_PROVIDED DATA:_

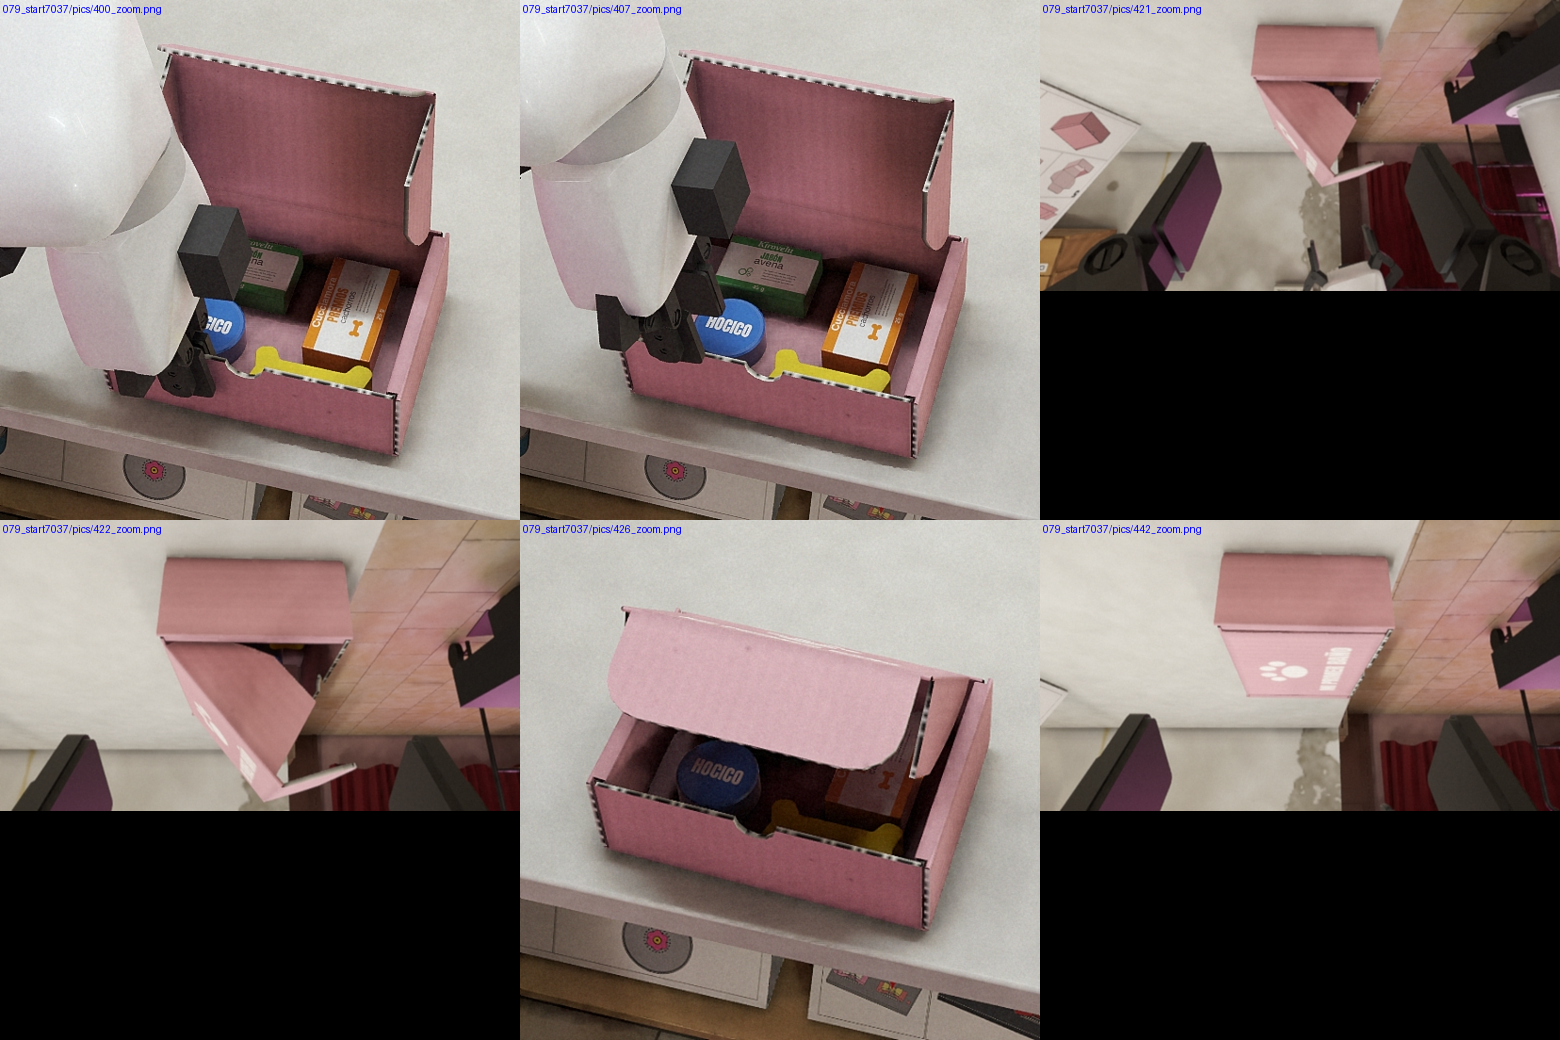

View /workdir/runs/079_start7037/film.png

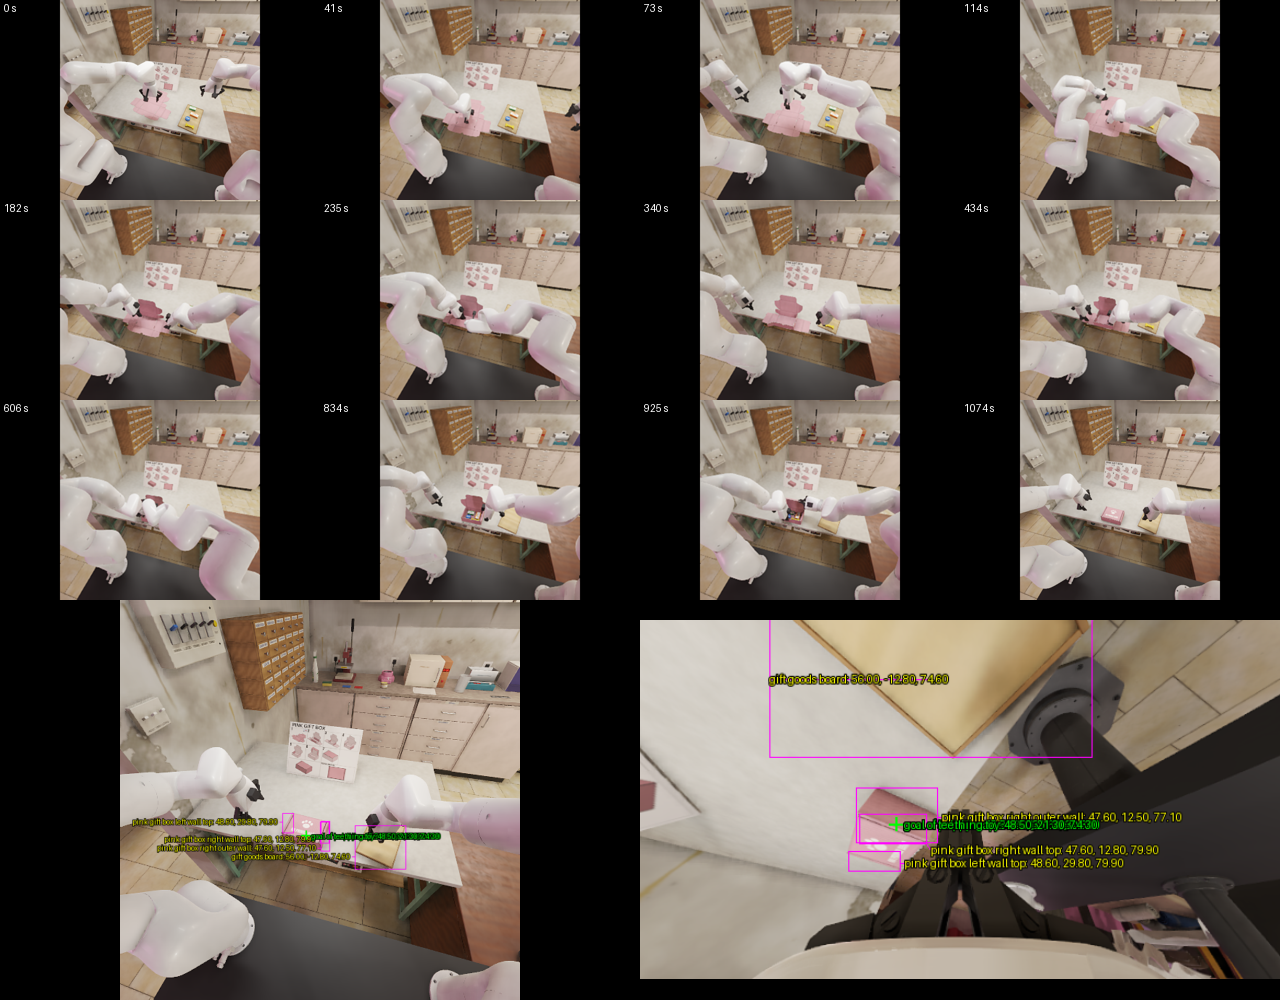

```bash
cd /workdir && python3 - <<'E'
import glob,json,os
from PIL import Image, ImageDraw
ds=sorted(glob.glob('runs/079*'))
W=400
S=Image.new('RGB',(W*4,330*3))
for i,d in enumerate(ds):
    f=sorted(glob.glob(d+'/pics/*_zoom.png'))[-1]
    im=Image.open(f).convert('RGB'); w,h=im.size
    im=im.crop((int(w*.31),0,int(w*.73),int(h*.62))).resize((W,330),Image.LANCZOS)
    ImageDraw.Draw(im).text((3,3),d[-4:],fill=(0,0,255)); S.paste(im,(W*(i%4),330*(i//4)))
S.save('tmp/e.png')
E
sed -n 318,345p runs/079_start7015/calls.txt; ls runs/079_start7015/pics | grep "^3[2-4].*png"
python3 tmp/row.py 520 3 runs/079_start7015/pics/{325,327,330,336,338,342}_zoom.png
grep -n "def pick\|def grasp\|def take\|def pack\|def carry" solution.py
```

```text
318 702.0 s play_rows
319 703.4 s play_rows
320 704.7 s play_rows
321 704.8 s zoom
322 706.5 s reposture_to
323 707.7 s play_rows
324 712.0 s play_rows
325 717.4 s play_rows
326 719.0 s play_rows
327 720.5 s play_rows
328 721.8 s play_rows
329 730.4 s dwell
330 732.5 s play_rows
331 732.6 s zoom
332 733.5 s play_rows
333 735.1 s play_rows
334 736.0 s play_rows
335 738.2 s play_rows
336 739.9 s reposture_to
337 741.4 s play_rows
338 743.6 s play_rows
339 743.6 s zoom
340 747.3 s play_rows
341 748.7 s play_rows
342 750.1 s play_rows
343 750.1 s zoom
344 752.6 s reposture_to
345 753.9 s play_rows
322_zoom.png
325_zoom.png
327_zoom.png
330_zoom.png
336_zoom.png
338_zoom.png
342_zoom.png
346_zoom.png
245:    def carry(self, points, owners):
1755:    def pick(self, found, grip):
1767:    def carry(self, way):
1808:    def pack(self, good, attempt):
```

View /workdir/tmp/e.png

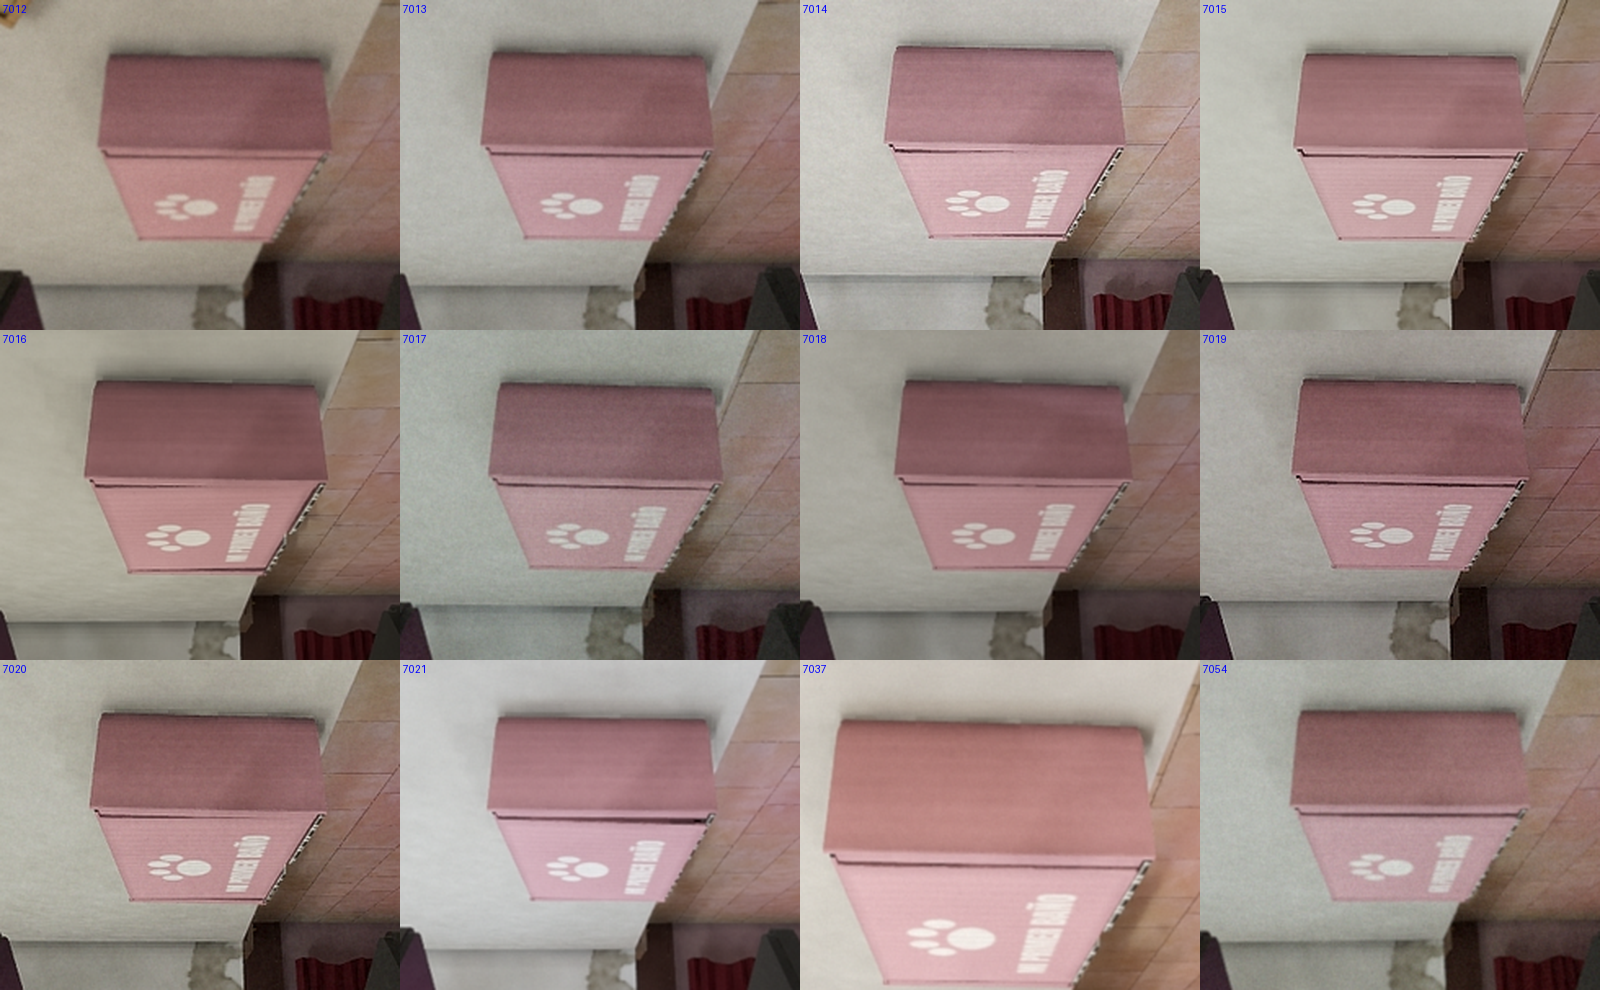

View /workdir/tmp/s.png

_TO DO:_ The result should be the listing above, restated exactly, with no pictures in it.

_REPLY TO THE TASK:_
View /workdir/runs/079_start7037/film.png


```bash
cd /workdir && python3 - <<'E'
import glob,json,os
from PIL import Image, ImageDraw
ds=sorted(glob.glob('runs/079*'))
W=400
S=Image.new('RGB',(W*4,330*3))
for i,d in enumerate(ds):
    f=sorted(glob.glob(d+'/pics/*_zoom.png'))[-1]
    im=Image.open(f).convert('RGB'); w,h=im.size
    im=im.crop((int(w*.31),0,int(w*.73),int(h*.62))).resize((W,330),Image.LANCZOS)
    ImageDraw.Draw(im).text((3,3),d[-4:],fill=(0,0,255)); S.paste(im,(W*(i%4),330*(i//4)))
S.save('tmp/e.png')
E
sed -n 318,345p runs/079_start7015/calls.txt; ls runs/079_start7015/pics | grep "^3[2-4].*png"
python3 tmp/row.py 520 3 runs/079_start7015/pics/{325,327,330,336,338,342}_zoom.png
grep -n "def pick\|def grasp\|def take\|def pack\|def carry" solution.py
```

```text
318 702.0 s play_rows
319 703.4 s play_rows
320 704.7 s play_rows
321 704.8 s zoom
322 706.5 s reposture_to
323 707.7 s play_rows
324 712.0 s play_rows
325 717.4 s play_rows
326 719.0 s play_rows
327 720.5 s play_rows
328 721.8 s play_rows
329 730.4 s dwell
330 732.5 s play_rows
331 732.6 s zoom
332 733.5 s play_rows
333 735.1 s play_rows
334 736.0 s play_rows
335 738.2 s play_rows
336 739.9 s reposture_to
337 741.4 s play_rows
338 743.6 s play_rows
339 743.6 s zoom
340 747.3 s play_rows
341 748.7 s play_rows
342 750.1 s play_rows
343 750.1 s zoom
344 752.6 s reposture_to
345 753.9 s play_rows
322_zoom.png
325_zoom.png
327_zoom.png
330_zoom.png
336_zoom.png
338_zoom.png
342_zoom.png
346_zoom.png
245:    def carry(self, points, owners):
1755:    def pick(self, found, grip):
1767:    def carry(self, way):
1808:    def pack(self, good, attempt):
```

View /workdir/tmp/e.png


View /workdir/tmp/s.png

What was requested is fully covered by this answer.